I don’t know how my son Solomon learned to play piano as well as he does.
And of course parents often say things like I just wrote above. I’m listening to him play the theme from Lord of the Rings upstairs as I type. He taught himself how to read music. Solomon pours over scores. He disciplines himself in ways I struggle to discipline myself. Yes, we have him in piano lessons, but his capacity to learn is remarkable.
The picture above is from the yearly talent show at Horace Mann elementary school in Iowa City. Katie and I sat through nearly two hours of performances. Some performances were better than others but, of course, that isn’t the point of performance. Not as I understand it, anyway, and I’ve spent over 20 years learning how to facilitate and teach performance.
Solomon walked up to the piano in the middle of the show. He didn’t tell a knock-knock joke, dance to a Taylor Swift song, or do a magic trick. Instead, he bust into a seven-minute rendition of La Campanella. Perhaps the song was lost on his audience, but I was mesmerized.
***
“I’m sick of not being challenged in Math!” Solomon howled at me a few months ago.
We were discussing his math options in middle school. It didn’t make sense to me for him to take a high school math class when he was in sixth grade. Sure, the content would be more challenging. But it wouldn’t really open up any other pathways than the advanced option his teacher suggested we sign him up for.
“I hate school! It is boring! I am never challenged,” I let him unload on me. He was so frustrated.
I remember being frustrated in school. Particularly, after we moved. First, I left Horace Mann Elementary in Highland Park to attend Shirley Hills Middle School near Lake Minnetonka. Next, I was at Chippewa Middle School Arden Hills. I found myself in a regular 6th grade math class. I was bored out of my mind. And I spent most of middle school being bored out of my mind. My grades dropped, my interest in school become mostly social (or anti-social), and I coasted. This lasted until 11th grade when I discovered I wanted to follow my high-school girlfriend to college. I put my shoulder to the wheel and graduated with a 2.1 GPA. Talk about talented and gifted.

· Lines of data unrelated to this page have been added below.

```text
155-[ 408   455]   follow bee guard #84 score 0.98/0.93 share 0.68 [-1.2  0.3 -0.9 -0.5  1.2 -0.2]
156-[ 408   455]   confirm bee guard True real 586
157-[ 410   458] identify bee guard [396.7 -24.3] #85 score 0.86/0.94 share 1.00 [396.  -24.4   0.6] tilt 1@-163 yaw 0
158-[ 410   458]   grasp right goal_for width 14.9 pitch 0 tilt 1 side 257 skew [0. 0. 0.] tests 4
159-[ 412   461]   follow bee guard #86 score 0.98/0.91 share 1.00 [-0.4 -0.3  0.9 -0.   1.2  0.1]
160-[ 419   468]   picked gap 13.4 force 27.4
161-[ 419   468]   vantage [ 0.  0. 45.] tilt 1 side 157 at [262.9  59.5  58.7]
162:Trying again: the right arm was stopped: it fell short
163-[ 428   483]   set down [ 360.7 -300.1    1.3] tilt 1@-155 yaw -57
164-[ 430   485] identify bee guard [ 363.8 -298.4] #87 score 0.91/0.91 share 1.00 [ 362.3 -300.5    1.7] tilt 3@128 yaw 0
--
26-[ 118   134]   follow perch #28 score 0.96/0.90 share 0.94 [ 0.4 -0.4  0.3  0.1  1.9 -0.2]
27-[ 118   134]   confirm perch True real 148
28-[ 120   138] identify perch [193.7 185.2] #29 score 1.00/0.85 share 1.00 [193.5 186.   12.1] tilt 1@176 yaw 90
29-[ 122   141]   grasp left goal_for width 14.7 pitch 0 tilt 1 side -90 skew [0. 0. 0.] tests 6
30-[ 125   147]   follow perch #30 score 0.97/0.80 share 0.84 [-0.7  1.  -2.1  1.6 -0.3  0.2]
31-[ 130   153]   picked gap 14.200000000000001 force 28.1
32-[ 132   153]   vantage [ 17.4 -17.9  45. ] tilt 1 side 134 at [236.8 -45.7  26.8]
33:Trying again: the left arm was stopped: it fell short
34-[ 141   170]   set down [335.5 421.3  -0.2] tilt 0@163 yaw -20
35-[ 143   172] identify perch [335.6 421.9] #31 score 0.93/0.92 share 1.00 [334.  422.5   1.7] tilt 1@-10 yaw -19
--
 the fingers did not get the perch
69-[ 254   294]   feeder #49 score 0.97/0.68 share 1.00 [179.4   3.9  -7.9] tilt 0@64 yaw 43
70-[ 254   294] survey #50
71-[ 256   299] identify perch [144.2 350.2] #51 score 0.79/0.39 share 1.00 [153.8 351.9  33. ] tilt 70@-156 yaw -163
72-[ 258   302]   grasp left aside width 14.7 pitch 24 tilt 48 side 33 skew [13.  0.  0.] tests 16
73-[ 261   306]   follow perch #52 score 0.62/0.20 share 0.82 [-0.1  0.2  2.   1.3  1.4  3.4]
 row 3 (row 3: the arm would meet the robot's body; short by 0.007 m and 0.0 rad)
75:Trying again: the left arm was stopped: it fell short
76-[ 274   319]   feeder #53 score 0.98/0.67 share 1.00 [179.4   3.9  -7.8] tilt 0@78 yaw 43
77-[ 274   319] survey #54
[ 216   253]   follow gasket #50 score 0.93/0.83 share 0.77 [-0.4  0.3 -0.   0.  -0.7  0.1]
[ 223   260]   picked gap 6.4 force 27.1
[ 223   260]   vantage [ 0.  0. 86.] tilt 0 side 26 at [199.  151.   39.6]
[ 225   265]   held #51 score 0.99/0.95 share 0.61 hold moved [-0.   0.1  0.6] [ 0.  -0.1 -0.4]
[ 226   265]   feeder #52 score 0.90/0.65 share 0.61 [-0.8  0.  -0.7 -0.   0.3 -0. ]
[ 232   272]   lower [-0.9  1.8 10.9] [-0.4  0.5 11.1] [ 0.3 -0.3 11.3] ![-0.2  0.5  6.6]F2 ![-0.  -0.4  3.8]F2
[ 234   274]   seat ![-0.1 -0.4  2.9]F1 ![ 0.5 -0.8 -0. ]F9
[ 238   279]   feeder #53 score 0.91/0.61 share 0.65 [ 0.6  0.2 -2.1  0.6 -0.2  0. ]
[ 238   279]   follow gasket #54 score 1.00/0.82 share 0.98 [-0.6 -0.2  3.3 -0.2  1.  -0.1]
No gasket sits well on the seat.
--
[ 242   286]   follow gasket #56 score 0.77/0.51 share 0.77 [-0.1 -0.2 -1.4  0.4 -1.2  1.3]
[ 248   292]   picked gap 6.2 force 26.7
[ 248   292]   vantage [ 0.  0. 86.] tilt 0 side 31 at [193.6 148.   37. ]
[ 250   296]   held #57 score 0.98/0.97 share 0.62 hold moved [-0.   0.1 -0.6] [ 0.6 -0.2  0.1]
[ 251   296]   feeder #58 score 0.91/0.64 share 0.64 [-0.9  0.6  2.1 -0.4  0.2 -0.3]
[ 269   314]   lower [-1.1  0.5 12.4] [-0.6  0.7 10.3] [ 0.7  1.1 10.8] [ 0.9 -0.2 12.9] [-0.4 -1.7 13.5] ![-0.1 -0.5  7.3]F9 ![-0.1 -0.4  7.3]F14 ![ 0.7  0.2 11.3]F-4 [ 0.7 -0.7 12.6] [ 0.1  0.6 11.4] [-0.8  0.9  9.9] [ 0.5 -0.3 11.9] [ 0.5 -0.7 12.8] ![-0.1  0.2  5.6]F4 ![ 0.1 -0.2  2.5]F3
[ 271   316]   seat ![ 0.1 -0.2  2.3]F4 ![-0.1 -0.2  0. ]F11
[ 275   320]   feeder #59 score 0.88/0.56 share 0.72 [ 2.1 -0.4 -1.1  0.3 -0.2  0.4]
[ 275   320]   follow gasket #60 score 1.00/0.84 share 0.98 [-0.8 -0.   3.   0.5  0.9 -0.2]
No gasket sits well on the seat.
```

I don’t know if I was talented or gifted as a child. My career as a teacher taught me that most human beings are talented and gifted. My work also taught me that labels in schools often disguise tracking that is more about identity than ability. But don’t say what I just wrote too loudly in the United States right now. You might have your funding revoked like Harvard or be deported like so many of the international students I know. This moment is so stupid. Idiocracy unleashed.
I don’t know if Solomon is talented or gifted. He certainly has talents and gifts. I’m sure I do too. I went on to become a teacher and finish my PhD. I don’t know what Solomon will go on to do. He might be a musician, a mathematician, or something entirely else. I do know that I empathize with my son. I wish I were challenged when I was a kid. I’m glad Solomon challenges himself with seven-minute piano songs and Math workbooks. I wonder what all of that challenging will lead to?
***
Solomon is Solomon. He isn’t his father or mother. And he isn’t his peers. I’ve spent most of my time as his dad being surprised by the things he says and does. By the way he is. If I know anything about parenting – and I don’t – it is that our children rarely become what we imagine they will become. Or even what we want them to become. But they become all the same. And Solomon, as he approaches middle school, is becoming what Solomon is becoming.
It is important for me to remind myself how beautiful Solomon’s becoming is. Regardless of the labels anybody (or any institution) might put on my child, he is moving the way that he moves and I am honored to watch him move. To offer what I can to help that movement, even though I suspect that his willful adolescence will start to shut me out as middle school approaches. Here is some documentation of all that becoming. This is a picture of Solomon accepting a leadership award at the Englert in Iowa City a few weeks ago:

Solomon’s becoming makes me think that it is also important for me to remind myself how beautiful my own becoming is. Regardless of the labels anybody (or any institution) might put on me, I am moving the way that I move. And I’m open to where all that movement might take me. Radically so. And I’m glad that I’m at that place now. This place. Moving, becoming, and giving up my talents and gifts with the faith that there are good things ahead.